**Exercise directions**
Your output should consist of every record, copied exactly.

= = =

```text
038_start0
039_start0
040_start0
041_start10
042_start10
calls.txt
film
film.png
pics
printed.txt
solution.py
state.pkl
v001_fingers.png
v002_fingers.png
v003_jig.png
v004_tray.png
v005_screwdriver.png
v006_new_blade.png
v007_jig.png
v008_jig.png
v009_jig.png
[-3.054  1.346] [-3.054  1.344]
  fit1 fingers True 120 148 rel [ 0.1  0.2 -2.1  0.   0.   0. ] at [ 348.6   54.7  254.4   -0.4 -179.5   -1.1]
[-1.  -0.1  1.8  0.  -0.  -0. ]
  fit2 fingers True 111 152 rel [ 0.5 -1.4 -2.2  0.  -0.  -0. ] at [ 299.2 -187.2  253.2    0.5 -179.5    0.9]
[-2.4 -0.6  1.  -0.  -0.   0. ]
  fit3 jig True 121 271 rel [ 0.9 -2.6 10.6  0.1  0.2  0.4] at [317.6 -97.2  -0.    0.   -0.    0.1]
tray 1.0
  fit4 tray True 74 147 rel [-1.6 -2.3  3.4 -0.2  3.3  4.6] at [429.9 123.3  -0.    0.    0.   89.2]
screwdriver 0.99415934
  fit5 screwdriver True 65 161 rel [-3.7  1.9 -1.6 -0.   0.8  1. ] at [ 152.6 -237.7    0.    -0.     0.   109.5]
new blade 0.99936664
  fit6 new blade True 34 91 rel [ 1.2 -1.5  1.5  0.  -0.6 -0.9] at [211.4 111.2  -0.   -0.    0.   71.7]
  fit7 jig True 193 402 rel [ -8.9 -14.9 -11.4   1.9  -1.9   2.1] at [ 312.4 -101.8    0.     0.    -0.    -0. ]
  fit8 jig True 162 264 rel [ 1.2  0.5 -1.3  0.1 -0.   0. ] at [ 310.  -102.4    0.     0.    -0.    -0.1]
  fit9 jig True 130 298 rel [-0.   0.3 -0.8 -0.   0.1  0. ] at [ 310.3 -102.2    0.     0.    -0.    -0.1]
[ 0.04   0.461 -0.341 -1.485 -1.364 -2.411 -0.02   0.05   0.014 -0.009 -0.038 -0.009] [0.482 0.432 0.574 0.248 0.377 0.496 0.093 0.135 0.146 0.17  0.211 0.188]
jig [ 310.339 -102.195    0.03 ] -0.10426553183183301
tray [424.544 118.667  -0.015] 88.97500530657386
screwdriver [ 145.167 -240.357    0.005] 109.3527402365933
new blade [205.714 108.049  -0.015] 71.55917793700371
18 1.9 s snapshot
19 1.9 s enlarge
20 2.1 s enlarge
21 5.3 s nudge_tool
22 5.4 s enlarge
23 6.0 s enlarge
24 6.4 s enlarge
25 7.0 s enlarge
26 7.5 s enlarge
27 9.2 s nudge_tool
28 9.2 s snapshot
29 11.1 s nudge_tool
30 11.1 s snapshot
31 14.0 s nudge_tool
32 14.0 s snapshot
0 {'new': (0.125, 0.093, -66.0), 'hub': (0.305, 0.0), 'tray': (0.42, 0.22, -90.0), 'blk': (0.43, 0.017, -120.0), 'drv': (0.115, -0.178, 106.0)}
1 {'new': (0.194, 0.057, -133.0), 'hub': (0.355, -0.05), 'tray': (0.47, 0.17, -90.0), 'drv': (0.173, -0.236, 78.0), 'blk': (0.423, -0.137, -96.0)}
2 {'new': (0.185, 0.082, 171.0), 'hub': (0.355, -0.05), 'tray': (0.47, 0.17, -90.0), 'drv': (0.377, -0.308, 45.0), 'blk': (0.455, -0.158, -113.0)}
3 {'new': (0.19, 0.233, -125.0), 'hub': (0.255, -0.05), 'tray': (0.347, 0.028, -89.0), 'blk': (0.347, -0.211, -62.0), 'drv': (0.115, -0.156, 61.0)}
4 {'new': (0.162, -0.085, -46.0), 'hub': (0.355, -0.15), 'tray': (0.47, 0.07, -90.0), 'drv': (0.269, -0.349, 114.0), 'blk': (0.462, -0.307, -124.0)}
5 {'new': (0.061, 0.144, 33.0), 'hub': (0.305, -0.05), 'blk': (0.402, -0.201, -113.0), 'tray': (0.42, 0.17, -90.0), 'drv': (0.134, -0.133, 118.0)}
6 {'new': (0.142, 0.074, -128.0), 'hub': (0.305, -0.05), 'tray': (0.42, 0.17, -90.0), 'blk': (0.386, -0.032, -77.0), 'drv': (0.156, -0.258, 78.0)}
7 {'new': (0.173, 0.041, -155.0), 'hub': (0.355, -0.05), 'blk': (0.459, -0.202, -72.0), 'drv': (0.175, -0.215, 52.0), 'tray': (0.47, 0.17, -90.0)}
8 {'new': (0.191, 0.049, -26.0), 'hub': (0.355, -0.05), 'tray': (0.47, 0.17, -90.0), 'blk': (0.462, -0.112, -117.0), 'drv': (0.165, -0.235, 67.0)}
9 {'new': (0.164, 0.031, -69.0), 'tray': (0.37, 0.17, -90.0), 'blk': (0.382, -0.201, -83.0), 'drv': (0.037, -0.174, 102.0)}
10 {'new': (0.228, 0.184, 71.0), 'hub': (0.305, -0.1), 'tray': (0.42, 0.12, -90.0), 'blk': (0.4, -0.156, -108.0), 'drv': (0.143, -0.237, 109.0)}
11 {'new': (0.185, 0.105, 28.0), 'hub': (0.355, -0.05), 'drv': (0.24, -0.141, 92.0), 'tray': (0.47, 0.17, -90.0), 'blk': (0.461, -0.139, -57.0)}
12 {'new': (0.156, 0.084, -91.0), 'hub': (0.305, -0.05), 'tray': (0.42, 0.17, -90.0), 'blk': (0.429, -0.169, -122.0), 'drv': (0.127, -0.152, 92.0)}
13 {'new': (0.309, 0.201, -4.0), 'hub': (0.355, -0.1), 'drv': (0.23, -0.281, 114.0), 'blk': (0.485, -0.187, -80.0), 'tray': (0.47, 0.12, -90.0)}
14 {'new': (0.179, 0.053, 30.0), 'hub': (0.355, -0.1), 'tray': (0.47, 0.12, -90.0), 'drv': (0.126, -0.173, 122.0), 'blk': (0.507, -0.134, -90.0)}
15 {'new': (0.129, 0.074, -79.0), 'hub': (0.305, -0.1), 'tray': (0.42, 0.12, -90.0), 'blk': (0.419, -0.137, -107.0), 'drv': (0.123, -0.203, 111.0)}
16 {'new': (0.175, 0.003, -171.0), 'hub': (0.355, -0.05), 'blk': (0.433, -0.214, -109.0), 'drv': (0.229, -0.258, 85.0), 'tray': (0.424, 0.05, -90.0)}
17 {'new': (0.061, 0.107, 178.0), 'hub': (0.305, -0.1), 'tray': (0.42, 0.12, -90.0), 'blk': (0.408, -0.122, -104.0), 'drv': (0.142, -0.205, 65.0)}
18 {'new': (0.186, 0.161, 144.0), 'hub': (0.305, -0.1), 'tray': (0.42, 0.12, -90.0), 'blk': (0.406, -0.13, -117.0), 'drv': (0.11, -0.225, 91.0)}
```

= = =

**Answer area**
```text
038_start0
039_start0
040_start0
041_start10
042_start10
calls.txt
film
film.png
pics
printed.txt
solution.py
state.pkl
v001_fingers.png
v002_fingers.png
v003_jig.png
v004_tray.png
v005_screwdriver.png
v006_new_blade.png
v007_jig.png
v008_jig.png
v009_jig.png
[-3.054  1.346] [-3.054  1.344]
  fit1 fingers True 120 148 rel [ 0.1  0.2 -2.1  0.   0.   0. ] at [ 348.6   54.7  254.4   -0.4 -179.5   -1.1]
[-1.  -0.1  1.8  0.  -0.  -0. ]
  fit2 fingers True 111 152 rel [ 0.5 -1.4 -2.2  0.  -0.  -0. ] at [ 299.2 -187.2  253.2    0.5 -179.5    0.9]
[-2.4 -0.6  1.  -0.  -0.   0. ]
  fit3 jig True 121 271 rel [ 0.9 -2.6 10.6  0.1  0.2  0.4] at [317.6 -97.2  -0.    0.   -0.    0.1]
tray 1.0
  fit4 tray True 74 147 rel [-1.6 -2.3  3.4 -0.2  3.3  4.6] at [429.9 123.3  -0.    0.    0.   89.2]
screwdriver 0.99415934
  fit5 screwdriver True 65 161 rel [-3.7  1.9 -1.6 -0.   0.8  1. ] at [ 152.6 -237.7    0.    -0.     0.   109.5]
new blade 0.99936664
  fit6 new blade True 34 91 rel [ 1.2 -1.5  1.5  0.  -0.6 -0.9] at [211.4 111.2  -0.   -0.    0.   71.7]
  fit7 jig True 193 402 rel [ -8.9 -14.9 -11.4   1.9  -1.9   2.1] at [ 312.4 -101.8    0.     0.    -0.    -0. ]
  fit8 jig True 162 264 rel [ 1.2  0.5 -1.3  0.1 -0.   0. ] at [ 310.  -102.4    0.     0.    -0.    -0.1]
  fit9 jig True 130 298 rel [-0.   0.3 -0.8 -0.   0.1  0. ] at [ 310.3 -102.2    0.     0.    -0.    -0.1]
[ 0.04   0.461 -0.341 -1.485 -1.364 -2.411 -0.02   0.05   0.014 -0.009 -0.038 -0.009] [0.482 0.432 0.574 0.248 0.377 0.496 0.093 0.135 0.146 0.17  0.211 0.188]
jig [ 310.339 -102.195    0.03 ] -0.10426553183183301
tray [424.544 118.667  -0.015] 88.97500530657386
screwdriver [ 145.167 -240.357    0.005] 109.3527402365933
new blade [205.714 108.049  -0.015] 71.55917793700371
18 1.9 s snapshot
19 1.9 s enlarge
20 2.1 s enlarge
21 5.3 s nudge_tool
22 5.4 s enlarge
23 6.0 s enlarge
24 6.4 s enlarge
25 7.0 s enlarge
26 7.5 s enlarge
27 9.2 s nudge_tool
28 9.2 s snapshot
29 11.1 s nudge_tool
30 11.1 s snapshot
31 14.0 s nudge_tool
32 14.0 s snapshot
0 {'new': (0.125, 0.093, -66.0), 'hub': (0.305, 0.0), 'tray': (0.42, 0.22, -90.0), 'blk': (0.43, 0.017, -120.0), 'drv': (0.115, -0.178, 106.0)}
1 {'new': (0.194, 0.057, -133.0), 'hub': (0.355, -0.05), 'tray': (0.47, 0.17, -90.0), 'drv': (0.173, -0.236, 78.0), 'blk': (0.423, -0.137, -96.0)}
2 {'new': (0.185, 0.082, 171.0), 'hub': (0.355, -0.05), 'tray': (0.47, 0.17, -90.0), 'drv': (0.377, -0.308, 45.0), 'blk': (0.455, -0.158, -113.0)}
3 {'new': (0.19, 0.233, -125.0), 'hub': (0.255, -0.05), 'tray': (0.347, 0.028, -89.0), 'blk': (0.347, -0.211, -62.0), 'drv': (0.115, -0.156, 61.0)}
4 {'new': (0.162, -0.085, -46.0), 'hub': (0.355, -0.15), 'tray': (0.47, 0.07, -90.0), 'drv': (0.269, -0.349, 114.0), 'blk': (0.462, -0.307, -124.0)}
5 {'new': (0.061, 0.144, 33.0), 'hub': (0.305, -0.05), 'blk': (0.402, -0.201, -113.0), 'tray': (0.42, 0.17, -90.0), 'drv': (0.134, -0.133, 118.0)}
6 {'new': (0.142, 0.074, -128.0), 'hub': (0.305, -0.05), 'tray': (0.42, 0.17, -90.0), 'blk': (0.386, -0.032, -77.0), 'drv': (0.156, -0.258, 78.0)}
7 {'new': (0.173, 0.041, -155.0), 'hub': (0.355, -0.05), 'blk': (0.459, -0.202, -72.0), 'drv': (0.175, -0.215, 52.0), 'tray': (0.47, 0.17, -90.0)}
8 {'new': (0.191, 0.049, -26.0), 'hub': (0.355, -0.05), 'tray': (0.47, 0.17, -90.0), 'blk': (0.462, -0.112, -117.0), 'drv': (0.165, -0.235, 67.0)}
9 {'new': (0.164, 0.031, -69.0), 'tray': (0.37, 0.17, -90.0), 'blk': (0.382, -0.201, -83.0), 'drv': (0.037, -0.174, 102.0)}
10 {'new': (0.228, 0.184, 71.0), 'hub': (0.305, -0.1), 'tray': (0.42, 0.12, -90.0), 'blk': (0.4, -0.156, -108.0), 'drv': (0.143, -0.237, 109.0)}
11 {'new': (0.185, 0.105, 28.0), 'hub': (0.355, -0.05), 'drv': (0.24, -0.141, 92.0), 'tray': (0.47, 0.17, -90.0), 'blk': (0.461, -0.139, -57.0)}
12 {'new': (0.156, 0.084, -91.0), 'hub': (0.305, -0.05), 'tray': (0.42, 0.17, -90.0), 'blk': (0.429, -0.169, -122.0), 'drv': (0.127, -0.152, 92.0)}
13 {'new': (0.309, 0.201, -4.0), 'hub': (0.355, -0.1), 'drv': (0.23, -0.281, 114.0), 'blk': (0.485, -0.187, -80.0), 'tray': (0.47, 0.12, -90.0)}
14 {'new': (0.179, 0.053, 30.0), 'hub': (0.355, -0.1), 'tray': (0.47, 0.12, -90.0), 'drv': (0.126, -0.173, 122.0), 'blk': (0.507, -0.134, -90.0)}
15 {'new': (0.129, 0.074, -79.0), 'hub': (0.305, -0.1), 'tray': (0.42, 0.12, -90.0), 'blk': (0.419, -0.137, -107.0), 'drv': (0.123, -0.203, 111.0)}
16 {'new': (0.175, 0.003, -171.0), 'hub': (0.355, -0.05), 'blk': (0.433, -0.214, -109.0), 'drv': (0.229, -0.258, 85.0), 'tray': (0.424, 0.05, -90.0)}
17 {'new': (0.061, 0.107, 178.0), 'hub': (0.305, -0.1), 'tray': (0.42, 0.12, -90.0), 'blk': (0.408, -0.122, -104.0), 'drv': (0.142, -0.205, 65.0)}
18 {'new': (0.186, 0.161, 144.0), 'hub': (0.305, -0.1), 'tray': (0.42, 0.12, -90.0), 'blk': (0.406, -0.13, -117.0), 'drv': (0.11, -0.225, 91.0)}
```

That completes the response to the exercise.